Writing sexuality (or not!)


Writing Sexuality, Open Book Festival, 17 September 2014, Fugard Studio, Cape Town.


The Open Book Festival is taking place for the fourth time this year. That’s quite a feat considering the impressive line-up. The first session I attended was titled “Writing Sexuality”, panelled by Damon Galgut, Karina Szczurek and Michiel Heyns, and chaired by Karin Schimke. Schimke opened the discussion by reading the lyrics of a Nicky Minaj track. It goes something like: “My Anaconda don't.../My Anaconda don't.../My Anaconda don't want none unless you got buns hun”... Well, you can imagine the rest. At the end Schimke promptly announced that she’s tired of sex. ALL SEX! (Oh dear, I thought, sorry to hear. Eek!) But okay, to be fair, I get what she’s saying. We’re inundated with sex. It’s everywhere. And it’s gratuitous. In fact, every series seems to have a compulsory nude slot these days. Yawn, yawn. But that’s not literature. So what, as Karin went on to ask, is the function of sex in literature? (And here I must say that I was somewhat confused again because the session, I thought, was about sexuality, not sex. Those are qualitatively different things, are they not? Intertwined, yes, but separate.) Anyway, the discussion did not focus on sex and sexuality, but rather on the difference between pornography and erotica.

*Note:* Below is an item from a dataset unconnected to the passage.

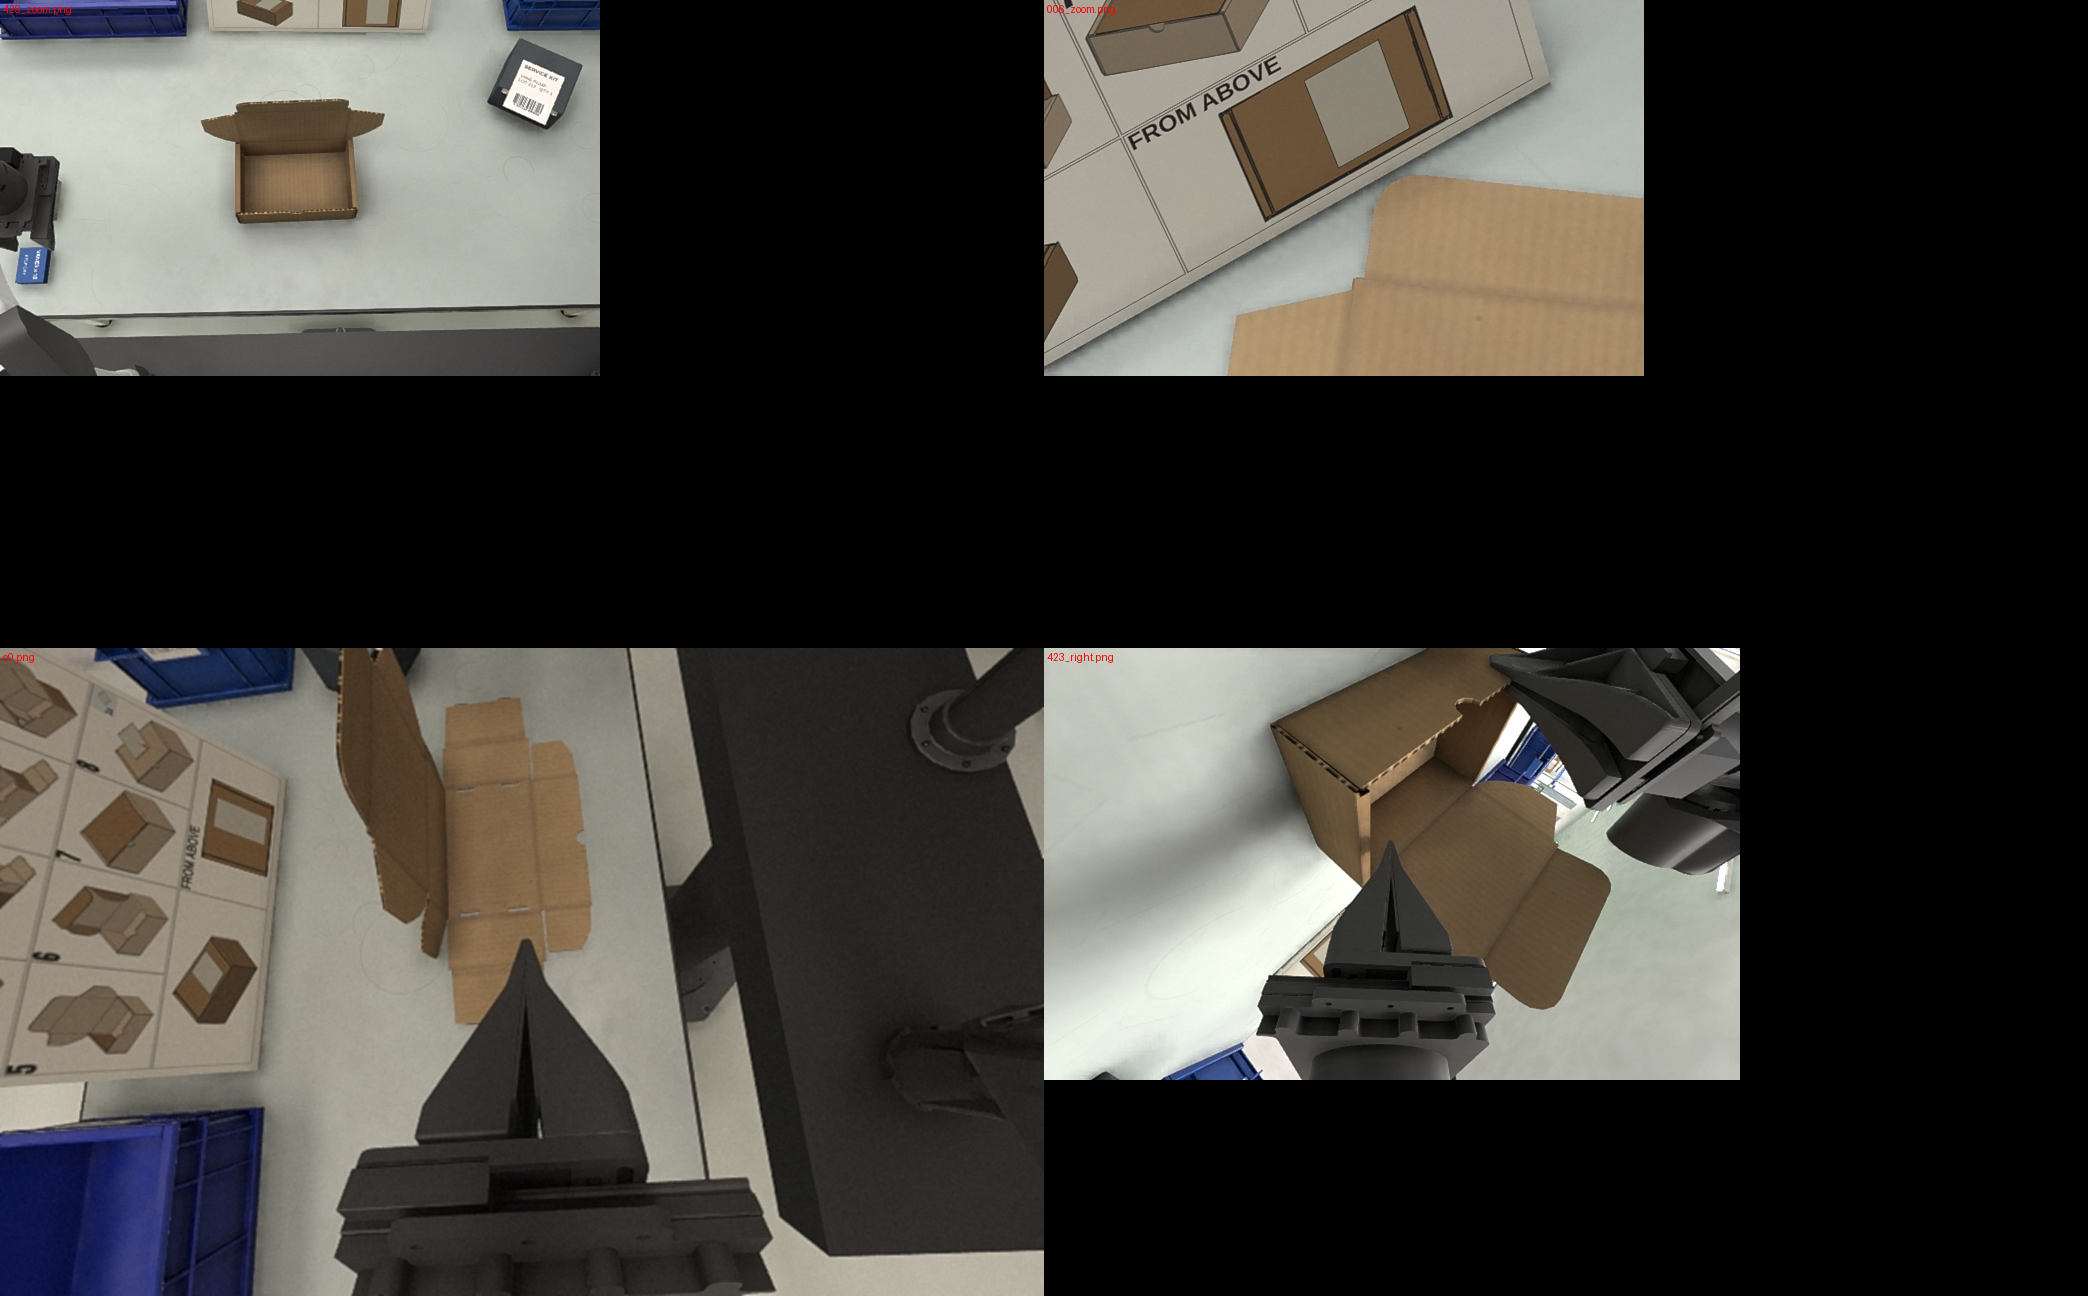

Well, says Galgut, except for Arctic Summer, he avoids writing sex scenes, because very few novels hinge on sex. But, he adds, it must be said that someone like Alan Hollinghurst (think The line of beauty) treats sex very well – and doesn’t shy away from being explicit. But no, Schimke wants less. She misses the days where books like Princess Daisy still had shock value. Yes, adds Galgut; he remembers Wilbur Smith’s books doing the rounds at school. Heyns adds that he avoids sexy descriptions in his novels because sex isn’t interesting in itself.

Okay, hang on. Really? Do people (some around my age!) really think this? Because I think sex in itself is interesting. Also in literature – especially in literature – where it has the opportunity to walk into so many different rooms, experience so many different kinds of sex, be so many different expressions of sexuality. I think here especially of Patrick Califia’s Macho sluts and Octave Mirbeau’s The torture garden. Surely just because certain industries have eviscerated nuance doesn’t mean that sex is boring; it only means a certain kind of sex is boring. And that sex, still too often, is expressed in a normative, heterosexual way. So is that not perhaps the more important issue at hand?

And here Karina Szczurek added what I thought was an important point: sexuality is wider than the term ‘sex’. For her it is about longing, eroticism, anguish and sensuality. It is something which can be expressed physically and emotionally, but it is also a more subtle driving force, and it is always with us – even in memory. She adds that she likes to read about sex because it is a way for her to understand that which is beyond her preference. But it doesn’t have to be explicit, she says, because that’s pornography.

Again, I get the points made, but I really don’t think that explicit sex scenes necessarily translate into pornography. Surely there can be more subtle readings of explicit sex. I’m obviously not referring to trash like Fifty shades (and it must be noted that I call it trash without ever having read it, but hey, sometimes you just know) or whatever, but maybe Hollinghurst is a good example here. As is Patrick Califia, who really addresses sexual identity (sexuality) – “whether you’re a woman or a man, straight or gay, femme or butch, vanilla or hardcore, trans, bi, queer, undefined, or who knows what at all”. Because this should have been the crux of the session which was, frankly, middling. It should have addressed what is possible through different sexualities – and even different kinds of sex! – in literature/s. Because, as Galgut so beautifully put it, “the aim of books is to show you that life is not made in your image.” Now if only they had talked a bit more about that.